Katerina Izmailova

Synopsis

Although the opera shares the basic characters and outline of the novel, it has a number of differences from the original story in terms of plot and emphasis. One example is in the convoy after Katerina gives Sergei her stockings: in the opera, all the women mock Katerina, whereas in the story, Sergei and Sonya mock her while Fiona and Gordyushka shame them in response to their cruelty toward her.

 

Act 1

Scene 1: Katerina's room

Katerina is unhappily married to Zinovy, a provincial flour-merchant. She complains to herself of her loneliness. Her father-in-law Boris, angered at her attitude in response to his saying that mushrooms are his favourite dish, says it is her fault for not producing an heir. She replies that Zinovy cannot give her a child – which Boris disdains; he then threatens her if she decides to seduce some youthful lover. Zinovy is called away on business, and Boris – against his son's inclinations – makes Katerina swear before icon to be faithful. A servant, Aksinya, tells Katerina about the womanising new clerk, Sergei.
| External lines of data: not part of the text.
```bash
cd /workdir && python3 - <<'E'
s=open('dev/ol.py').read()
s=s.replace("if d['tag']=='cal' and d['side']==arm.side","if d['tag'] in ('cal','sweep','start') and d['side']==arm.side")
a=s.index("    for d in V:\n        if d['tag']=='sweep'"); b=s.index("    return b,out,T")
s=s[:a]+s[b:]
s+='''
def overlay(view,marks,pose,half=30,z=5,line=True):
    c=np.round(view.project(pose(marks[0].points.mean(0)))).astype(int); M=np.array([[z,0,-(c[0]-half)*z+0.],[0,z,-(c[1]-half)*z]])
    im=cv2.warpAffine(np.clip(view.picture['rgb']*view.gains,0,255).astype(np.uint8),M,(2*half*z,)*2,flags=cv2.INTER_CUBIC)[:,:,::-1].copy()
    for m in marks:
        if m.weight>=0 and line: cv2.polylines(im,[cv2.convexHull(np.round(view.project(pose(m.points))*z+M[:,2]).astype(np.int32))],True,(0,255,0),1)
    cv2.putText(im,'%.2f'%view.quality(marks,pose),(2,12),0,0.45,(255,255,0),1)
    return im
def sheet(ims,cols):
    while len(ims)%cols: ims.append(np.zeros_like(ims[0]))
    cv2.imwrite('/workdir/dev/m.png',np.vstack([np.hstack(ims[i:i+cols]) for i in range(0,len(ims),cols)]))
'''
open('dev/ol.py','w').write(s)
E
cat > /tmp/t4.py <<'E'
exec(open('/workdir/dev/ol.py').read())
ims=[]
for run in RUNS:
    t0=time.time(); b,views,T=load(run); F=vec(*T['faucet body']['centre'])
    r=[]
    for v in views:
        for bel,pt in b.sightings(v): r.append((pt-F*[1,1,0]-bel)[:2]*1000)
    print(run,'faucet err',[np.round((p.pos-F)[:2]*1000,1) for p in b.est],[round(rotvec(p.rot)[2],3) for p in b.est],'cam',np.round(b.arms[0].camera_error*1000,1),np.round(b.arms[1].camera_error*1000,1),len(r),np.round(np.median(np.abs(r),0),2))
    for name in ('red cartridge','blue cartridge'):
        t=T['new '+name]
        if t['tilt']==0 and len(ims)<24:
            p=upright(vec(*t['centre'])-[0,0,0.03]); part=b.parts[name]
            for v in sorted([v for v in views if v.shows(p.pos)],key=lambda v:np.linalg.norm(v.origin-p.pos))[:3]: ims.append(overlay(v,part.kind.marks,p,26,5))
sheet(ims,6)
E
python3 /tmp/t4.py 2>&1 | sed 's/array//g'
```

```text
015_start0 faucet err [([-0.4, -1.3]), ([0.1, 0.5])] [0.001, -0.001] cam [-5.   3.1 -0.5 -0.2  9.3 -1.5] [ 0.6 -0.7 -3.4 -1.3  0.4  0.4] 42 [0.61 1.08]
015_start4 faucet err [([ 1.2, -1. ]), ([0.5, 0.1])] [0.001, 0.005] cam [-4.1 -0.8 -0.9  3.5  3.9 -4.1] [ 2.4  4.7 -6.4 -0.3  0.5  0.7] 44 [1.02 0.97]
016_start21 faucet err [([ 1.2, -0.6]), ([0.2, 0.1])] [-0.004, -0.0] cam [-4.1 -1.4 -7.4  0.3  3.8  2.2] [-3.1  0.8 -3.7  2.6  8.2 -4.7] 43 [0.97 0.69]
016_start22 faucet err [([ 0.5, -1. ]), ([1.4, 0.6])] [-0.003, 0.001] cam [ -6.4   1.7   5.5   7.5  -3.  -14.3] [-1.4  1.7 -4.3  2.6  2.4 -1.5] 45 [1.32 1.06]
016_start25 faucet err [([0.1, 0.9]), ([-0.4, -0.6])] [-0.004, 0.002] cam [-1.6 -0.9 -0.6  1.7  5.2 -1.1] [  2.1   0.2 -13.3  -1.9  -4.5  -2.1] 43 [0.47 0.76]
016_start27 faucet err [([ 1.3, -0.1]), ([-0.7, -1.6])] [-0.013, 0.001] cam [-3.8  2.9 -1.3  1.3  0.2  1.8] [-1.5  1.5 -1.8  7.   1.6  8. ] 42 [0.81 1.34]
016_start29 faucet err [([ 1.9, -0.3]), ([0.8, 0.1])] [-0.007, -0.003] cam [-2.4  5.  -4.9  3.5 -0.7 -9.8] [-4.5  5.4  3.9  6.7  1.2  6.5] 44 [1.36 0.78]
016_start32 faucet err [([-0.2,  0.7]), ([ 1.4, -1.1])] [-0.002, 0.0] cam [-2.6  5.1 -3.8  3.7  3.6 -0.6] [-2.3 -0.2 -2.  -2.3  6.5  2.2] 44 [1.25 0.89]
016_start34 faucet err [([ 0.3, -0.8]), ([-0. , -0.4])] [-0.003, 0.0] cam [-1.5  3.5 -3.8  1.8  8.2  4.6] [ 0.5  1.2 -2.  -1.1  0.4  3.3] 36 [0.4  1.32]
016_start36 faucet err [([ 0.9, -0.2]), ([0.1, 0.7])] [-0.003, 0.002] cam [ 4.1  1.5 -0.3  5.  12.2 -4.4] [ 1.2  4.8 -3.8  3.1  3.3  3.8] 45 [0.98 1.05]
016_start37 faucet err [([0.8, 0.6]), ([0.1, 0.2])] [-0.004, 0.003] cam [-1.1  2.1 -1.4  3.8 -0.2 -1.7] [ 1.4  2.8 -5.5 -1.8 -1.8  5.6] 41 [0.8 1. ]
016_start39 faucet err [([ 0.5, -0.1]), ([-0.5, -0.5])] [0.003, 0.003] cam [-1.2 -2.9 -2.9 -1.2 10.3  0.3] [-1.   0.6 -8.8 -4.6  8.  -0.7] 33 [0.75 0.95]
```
Scene 2: The Izmailovs' yard

Sergei and his comrades are sexually harassing Aksinya. Katerina intervenes. She berates him for his machismo and asserts that women are as brave and capable as men. Sergei is willing to prove her wrong and they wrestle; she is thrown down and Sergei falls on top of her. Boris appears. She says that she tripped and Sergei in trying to help her, fell down also. The other peasants back her up. Boris however is suspicious and roars at the peasants, telling them to get back to work before ordering Katerina to fry some mushrooms for him and threatening to tell Zinovy all about her behaviour.

Scene 3: Katerina's room

Katerina prepares to go to bed. Sergei knocks on her door with the excuse that he wants to borrow a book because he cannot sleep, but Katerina has none; she cannot read. As she is about to close the door he continues attempting to seduce her by remembering their wrestling match earlier that day. He gets into the room and tries to force himself on her. She does not offer much resistance, and they make love. Boris knocks on the door and confirms that Katerina is in bed and locks her in. Sergei is trapped in the room, and the two resume their love-making.

 

Act 2

Scene 4: The yard

One night a week later. Boris, unable to sleep due to unease about thieves being on the prowl, is walking in the courtyard in the pre-dawn darkness. He, remembering his own youthful days as a rake and knowing Zinovy's low libido, is considering seducing Katerina himself to fulfill his son's marital duties. He spots Sergei climbing out of Katerina's window. He catches him and publicly whips him as a burglar, then has him locked up. Katerina witnesses this but cannot stop him because she remains locked in her room. When finally she manages to climb down the eavestrough-drainpipe the other servants restrain her on Boris' order. After being exhausted by beating Sergei, Boris demands some dinner, saying that he will whip Sergei again the next day and dispatches a servant to call Zinovy back, saying that Zinovy to be told that there's trouble at home. Katerina adds rat-poison to some mushrooms and gives them to him. As he is dying, calling for a priest, she retrieves the keys to free Sergei. The priest, called by the arriving morning shift of workers who find Boris in agony, arrives: Boris vainly tries to tell him that he was poisoned and falls back dead pointing at Katerina. Katerina, weeping crocodile tears, convinces him that Boris has accidentally eaten poisonous mushrooms and he says a prayer over Boris' body.

Scene 5: Katerina's room

Katerina and Sergei are together. Sergei querulously says that their affair will have to end due to Zinovy's impending return and wishes he and Katerina could marry – Katerina assures him that they'll marry but refuses to tell him how she'll arrange it. Sergei then falls asleep; Katerina is then tormented by Boris' ghost and cannot sleep. Later she hears Zinovy returning. He has been called back by one of the servants with the news of his father's death. Although Sergei hides, Zinovy sees Sergei's trousers and belt and guesses the truth. As he and Katerina quarrel, he whips her with the belt. On Katerina's cry about being beaten, Sergei emerges and confronts Zinovy, who then tries to escape and call the servants. Katerina stops Zinovy: she and Sergei then proceed to strangle Zinovy, who's finally finished off by Sergei with a blow on the head with a heavy candlestick. The lovers hide the corpse in the wine-cellar.

 

Act 3

Scene 6: Near the cellar

Following Zinovy's disappearance he has been presumed dead. Katerina and Sergei prepare to get married, but she is tormented by the fact that Zinovy's corpse is hidden in the wine cellar. Sergei reassures her and they leave for the wedding ceremony. A drunken peasant breaks into the cellar, finds Zinovy's body and goes to fetch the police.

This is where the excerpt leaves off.